How will “freedom day” play out across the UK?

By Stephen Bush

The government will announce the end to almost all restrictions in England on 19 July later today: along with the end to table service, the test-and-trace doohickeys at every establishment, and social distancing – and an end to the legal obligation to wear masks in enclosed spaces, including public transport.  

Is it too early to unlock?

Is it too early to unlock? Scientists are divided: some believe that we should wait until everyone has been given the opportunity to have both their jabs, to minimise the risks to the young of the Delta variant and of new, vaccine-resistant variants. Others think that with the elderly and vulnerable vaccinated, and the reality that Covid-19 will be with us forever, now is the time to begin returning to normality.  

The reality within the government is that whatever direction the science points in, the balance of forces within the parliamentary party compels it take one direction: towards the end of all restrictions.
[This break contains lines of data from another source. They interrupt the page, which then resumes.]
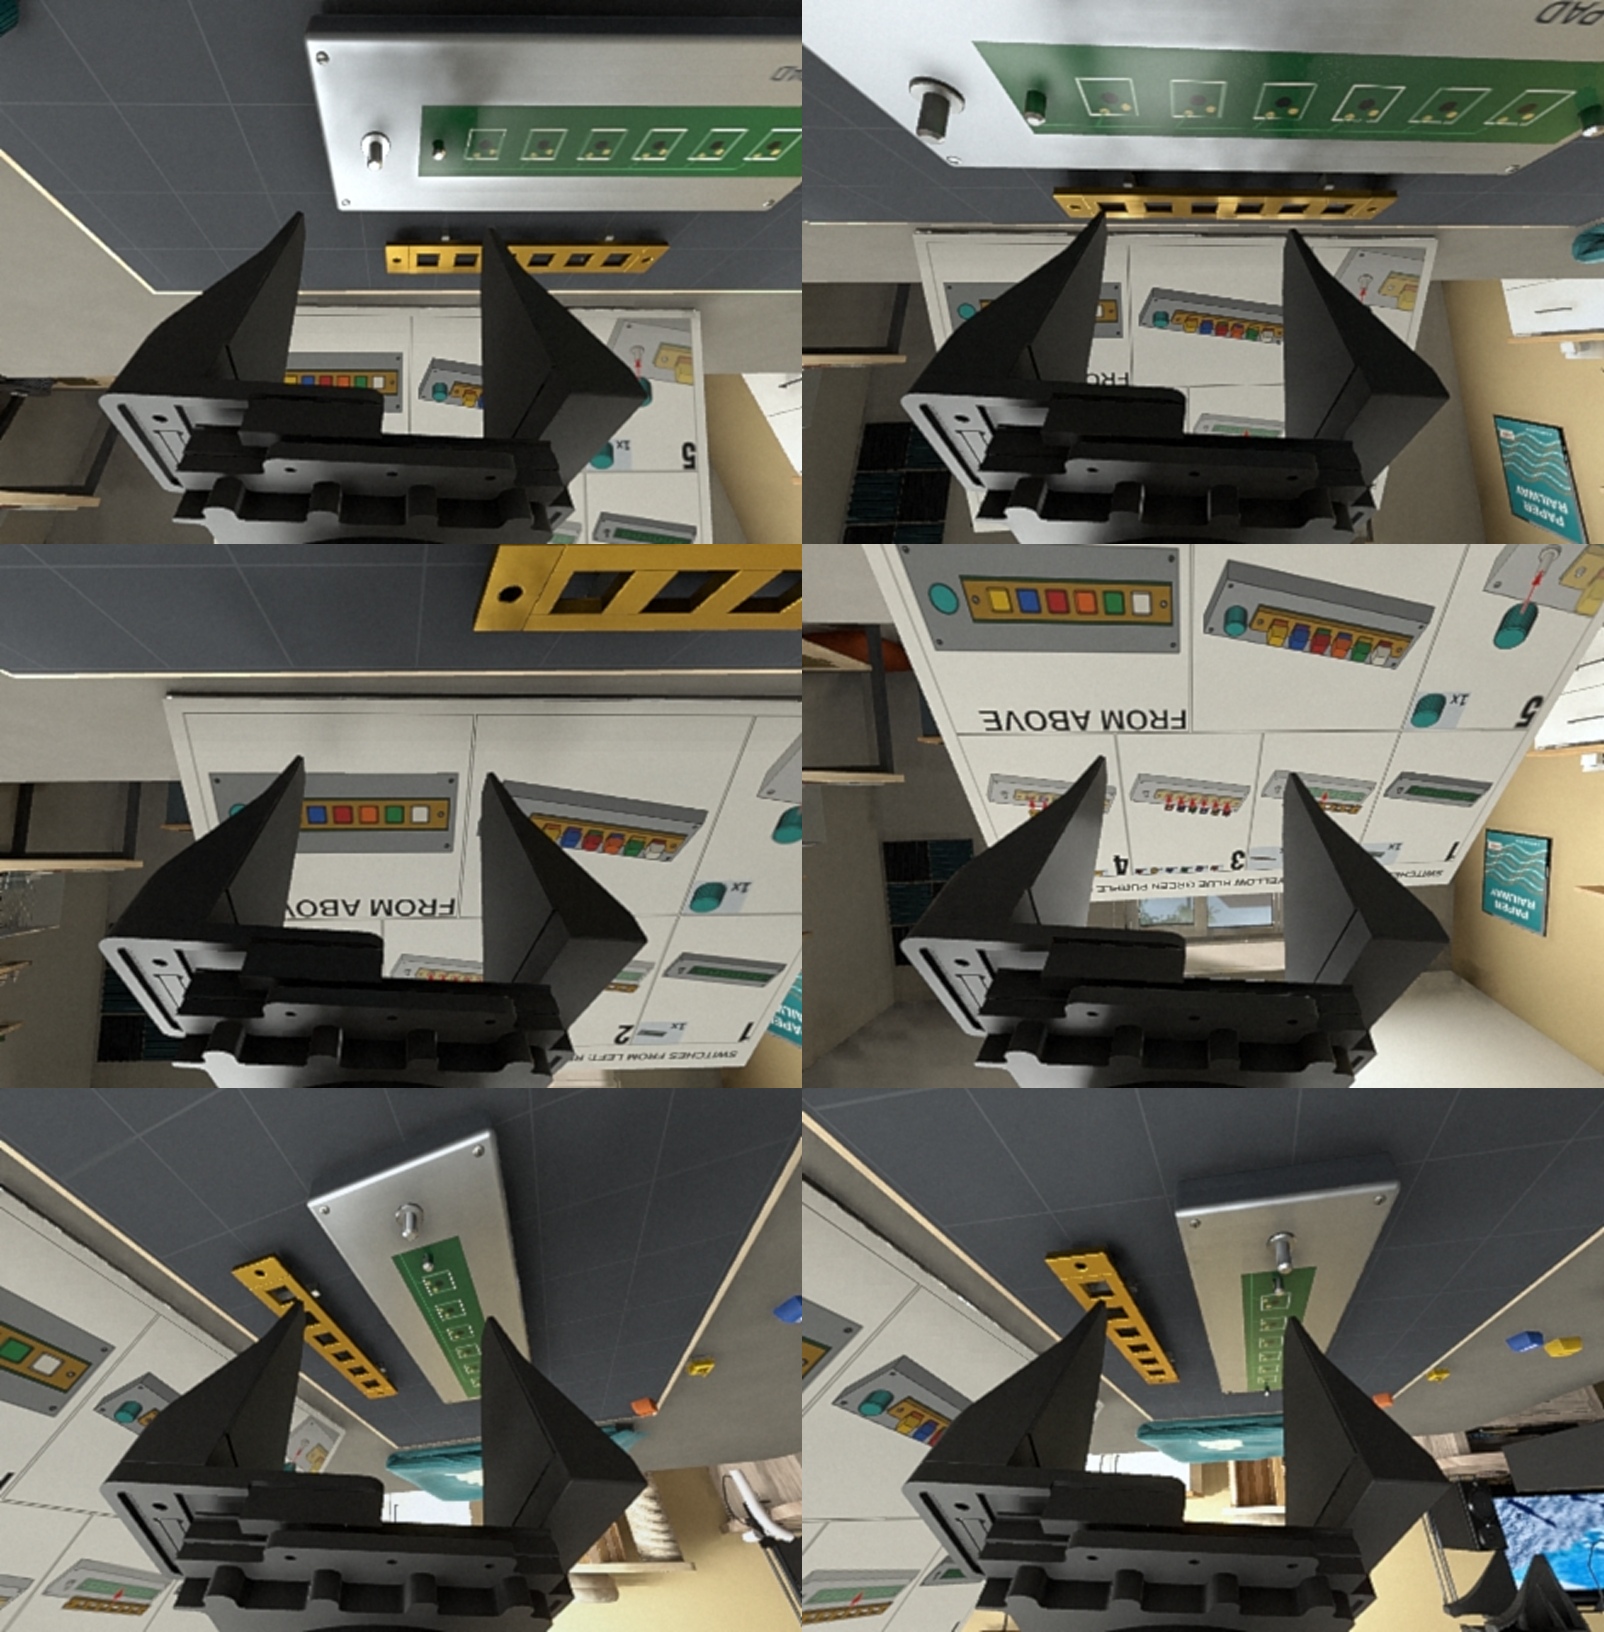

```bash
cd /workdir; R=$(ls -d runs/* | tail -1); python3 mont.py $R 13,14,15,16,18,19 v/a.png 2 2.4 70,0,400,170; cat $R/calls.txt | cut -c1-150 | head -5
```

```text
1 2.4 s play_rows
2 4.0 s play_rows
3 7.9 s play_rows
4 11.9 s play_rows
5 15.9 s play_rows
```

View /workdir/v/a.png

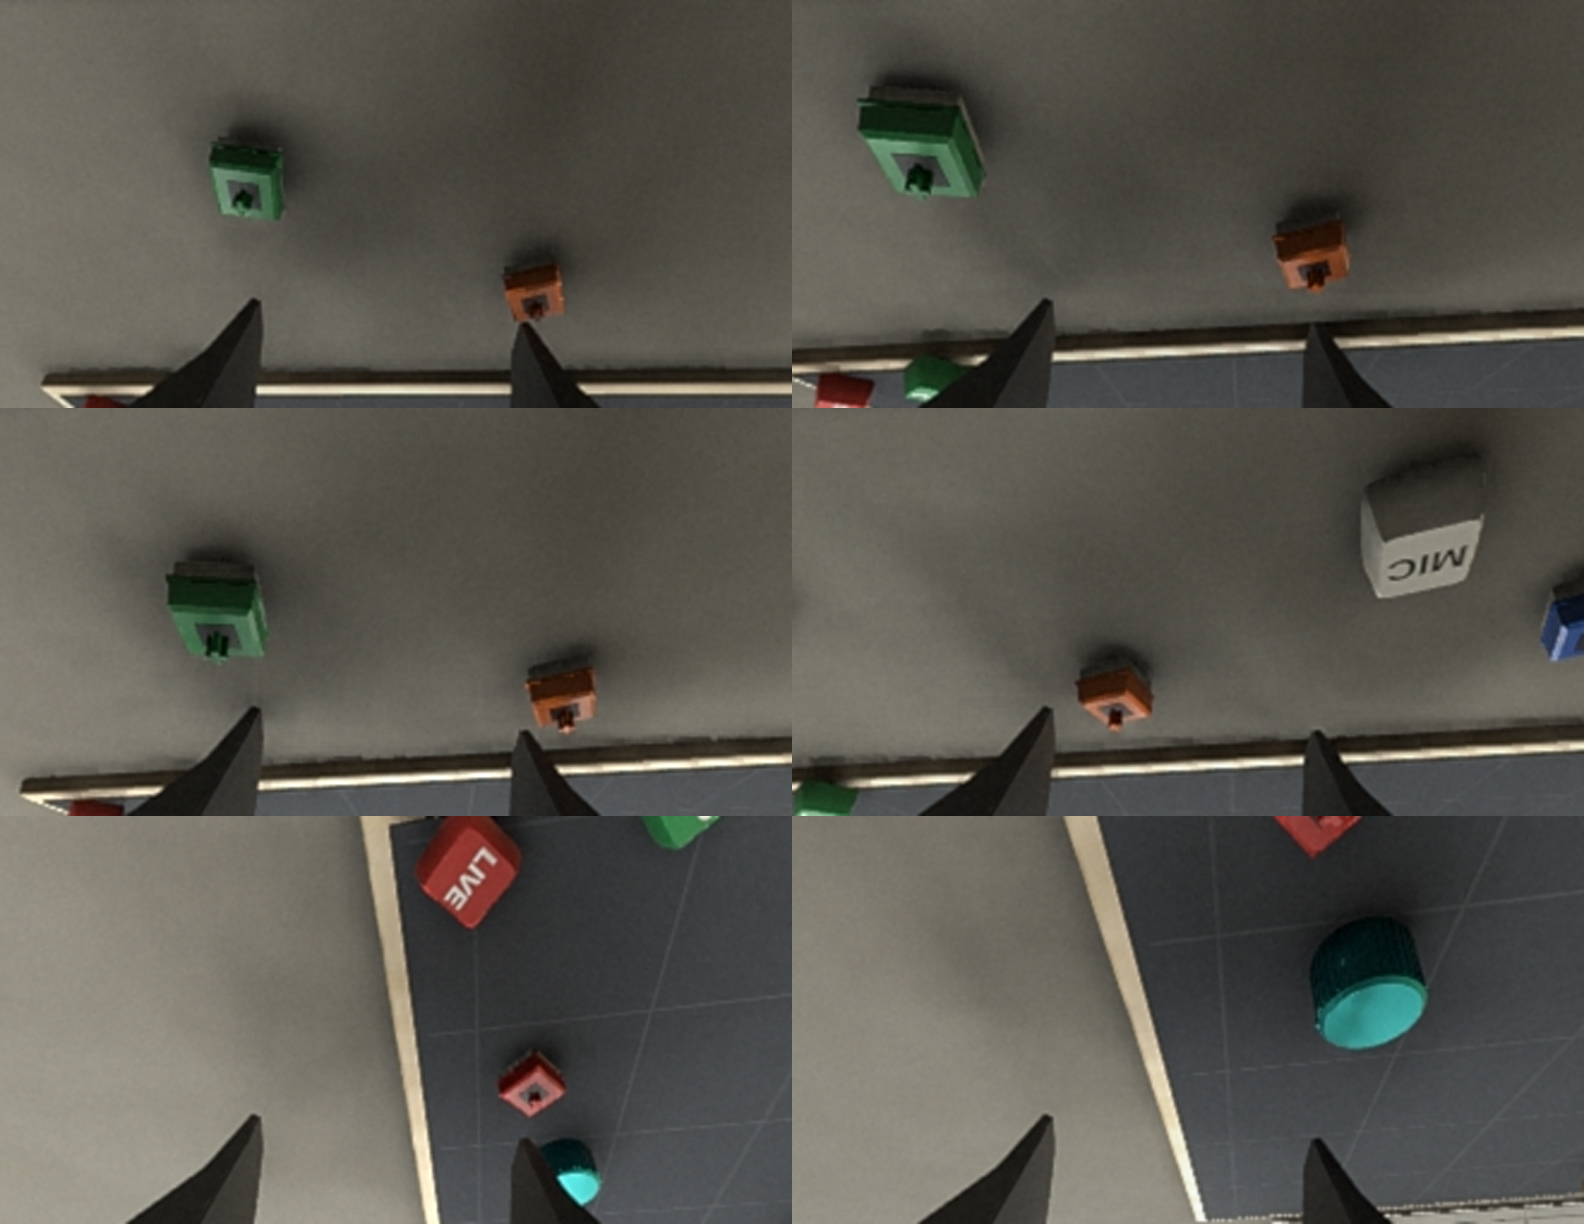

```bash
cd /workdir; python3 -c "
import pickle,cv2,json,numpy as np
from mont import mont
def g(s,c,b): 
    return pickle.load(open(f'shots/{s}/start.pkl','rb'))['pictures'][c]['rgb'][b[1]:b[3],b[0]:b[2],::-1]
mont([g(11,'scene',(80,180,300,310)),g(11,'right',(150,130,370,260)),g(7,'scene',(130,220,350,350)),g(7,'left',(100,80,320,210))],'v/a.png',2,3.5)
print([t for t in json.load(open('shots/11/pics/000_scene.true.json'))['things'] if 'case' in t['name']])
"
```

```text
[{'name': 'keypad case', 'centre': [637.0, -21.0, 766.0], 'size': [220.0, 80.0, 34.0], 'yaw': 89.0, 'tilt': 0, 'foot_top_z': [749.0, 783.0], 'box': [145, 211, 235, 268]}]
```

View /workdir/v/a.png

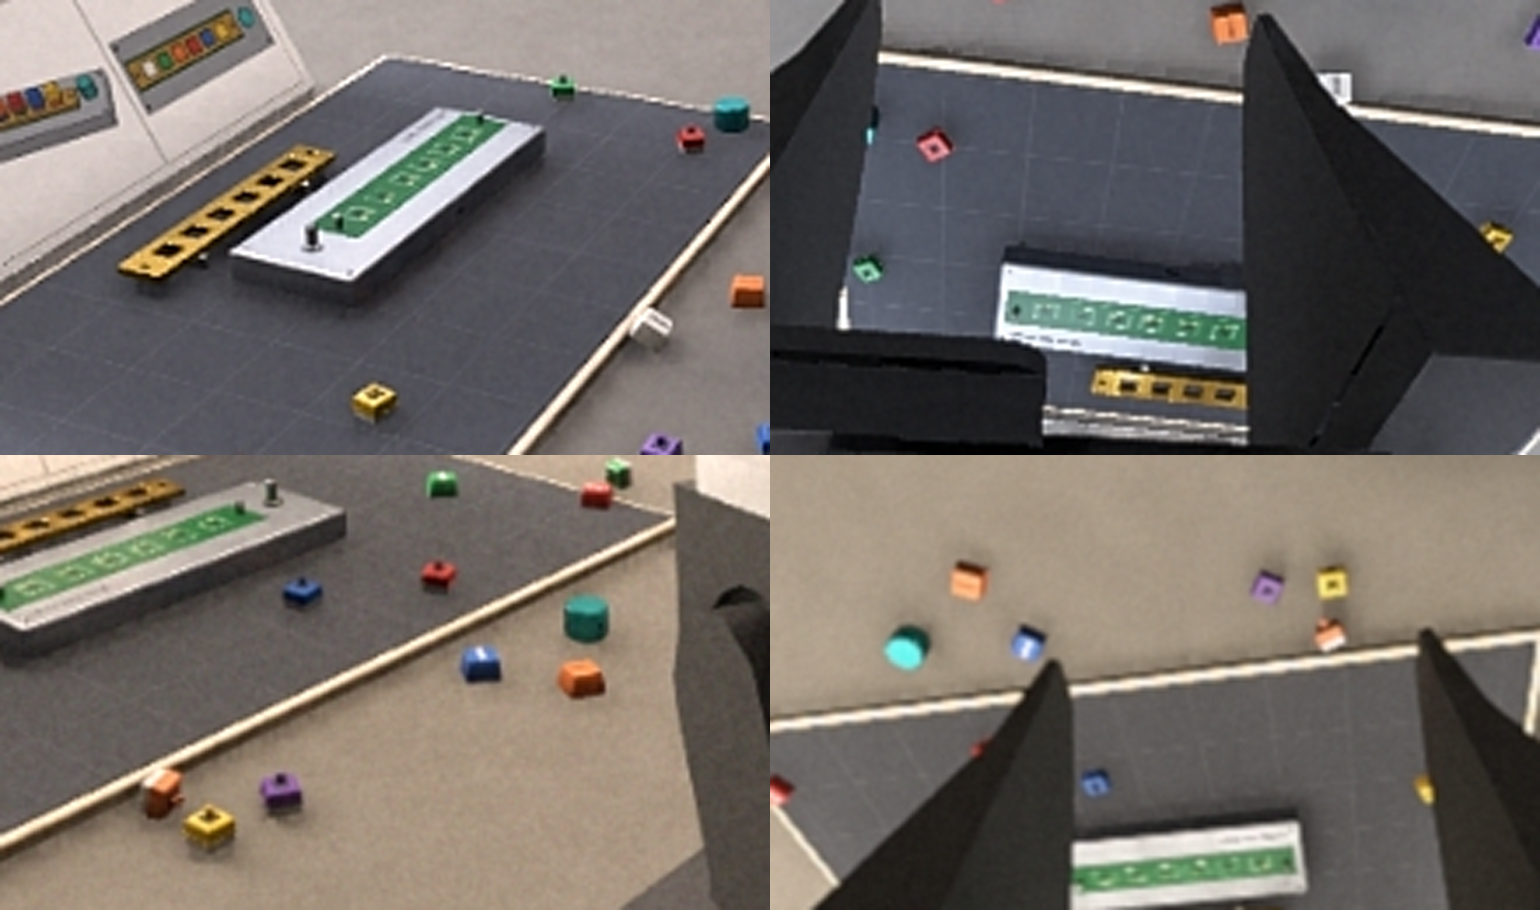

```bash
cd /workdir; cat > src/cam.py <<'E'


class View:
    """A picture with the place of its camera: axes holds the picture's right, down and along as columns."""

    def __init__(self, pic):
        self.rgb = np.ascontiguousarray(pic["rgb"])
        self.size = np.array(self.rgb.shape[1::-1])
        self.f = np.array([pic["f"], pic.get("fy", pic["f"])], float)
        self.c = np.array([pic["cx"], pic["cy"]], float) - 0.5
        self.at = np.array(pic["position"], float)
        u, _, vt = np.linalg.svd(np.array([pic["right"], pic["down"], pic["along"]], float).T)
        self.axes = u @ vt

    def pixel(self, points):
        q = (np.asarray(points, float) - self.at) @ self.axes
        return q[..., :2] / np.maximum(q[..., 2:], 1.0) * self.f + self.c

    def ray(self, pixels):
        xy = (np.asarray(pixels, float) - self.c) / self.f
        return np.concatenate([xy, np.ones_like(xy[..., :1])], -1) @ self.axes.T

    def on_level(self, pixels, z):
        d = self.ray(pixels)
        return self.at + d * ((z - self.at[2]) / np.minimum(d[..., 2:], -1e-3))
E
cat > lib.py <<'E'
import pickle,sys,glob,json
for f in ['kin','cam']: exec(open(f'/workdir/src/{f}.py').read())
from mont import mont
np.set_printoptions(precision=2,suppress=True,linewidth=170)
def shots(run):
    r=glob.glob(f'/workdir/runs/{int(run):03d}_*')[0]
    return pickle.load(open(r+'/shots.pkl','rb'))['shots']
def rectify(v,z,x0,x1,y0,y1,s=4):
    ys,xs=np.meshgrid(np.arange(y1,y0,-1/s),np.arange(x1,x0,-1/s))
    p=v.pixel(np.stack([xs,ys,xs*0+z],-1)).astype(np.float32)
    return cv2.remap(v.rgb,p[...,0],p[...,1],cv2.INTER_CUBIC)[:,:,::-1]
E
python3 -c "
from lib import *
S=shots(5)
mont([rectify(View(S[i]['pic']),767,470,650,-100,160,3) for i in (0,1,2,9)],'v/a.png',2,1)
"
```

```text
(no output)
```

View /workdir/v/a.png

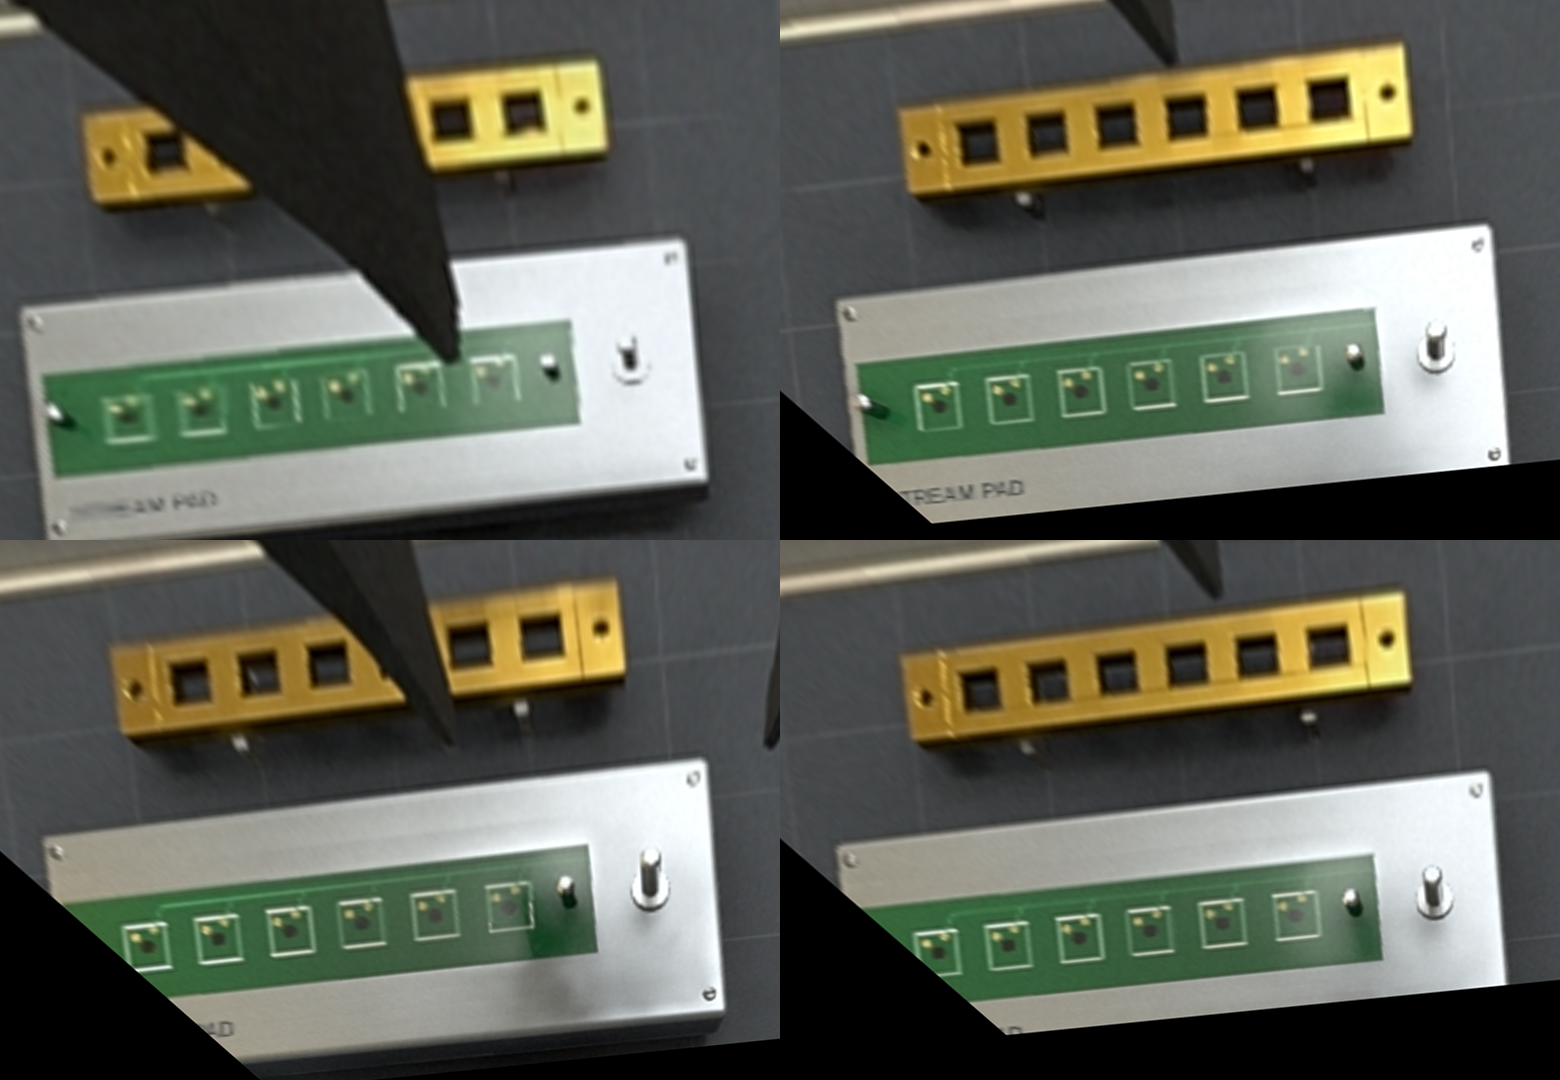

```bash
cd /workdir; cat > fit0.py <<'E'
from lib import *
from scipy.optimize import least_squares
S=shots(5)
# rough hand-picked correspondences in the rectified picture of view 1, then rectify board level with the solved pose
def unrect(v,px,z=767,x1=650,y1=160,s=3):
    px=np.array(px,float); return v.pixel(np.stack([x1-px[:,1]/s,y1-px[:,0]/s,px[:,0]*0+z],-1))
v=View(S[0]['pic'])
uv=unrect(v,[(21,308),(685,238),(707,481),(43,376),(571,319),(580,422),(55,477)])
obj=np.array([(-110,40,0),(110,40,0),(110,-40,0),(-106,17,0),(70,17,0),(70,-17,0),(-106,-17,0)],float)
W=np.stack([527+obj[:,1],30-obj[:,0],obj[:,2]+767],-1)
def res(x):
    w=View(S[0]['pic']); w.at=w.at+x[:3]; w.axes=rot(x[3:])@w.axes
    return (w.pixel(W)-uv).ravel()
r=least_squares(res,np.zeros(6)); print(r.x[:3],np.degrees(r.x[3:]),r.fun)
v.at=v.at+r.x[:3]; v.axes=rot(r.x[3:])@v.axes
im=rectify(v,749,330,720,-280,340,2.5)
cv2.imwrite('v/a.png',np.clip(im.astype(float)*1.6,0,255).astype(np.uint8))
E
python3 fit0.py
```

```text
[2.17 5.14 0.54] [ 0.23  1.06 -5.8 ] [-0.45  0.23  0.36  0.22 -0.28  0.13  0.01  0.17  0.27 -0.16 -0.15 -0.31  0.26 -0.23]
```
But the question is: what will the various devolved institutions do? It’s Transport for London that decides whether you wear a mask on the London Underground, and it seems perverse, to put it mildly, that I might be forbidden to have a can of lager on the Tube but be allowed to go maskless, given that the direct health benefits to you of the former are not much to write home about whereas, whether it is in avoiding a cold, the flu or Covid-19, the benefits of the latter are significant. And it is the Scottish and Welsh governments that will decide what happens with Covid-19 restrictions in their own territories.  

When it comes down to it, the emotionally draining and economically damaging restrictions are going to end for political reasons in all four parts of the United Kingdom, whether those reasons are restive backbenchers or growing non-observance. But something as generally non-obtrusive as mask-wearing could, I suspect, become something this government wants to avoid above all: a visible symbol that they do things differently in Scotland than in England, and with it a further boost to the SNP’s argument that that difference would be better represented by Scotland going its own way.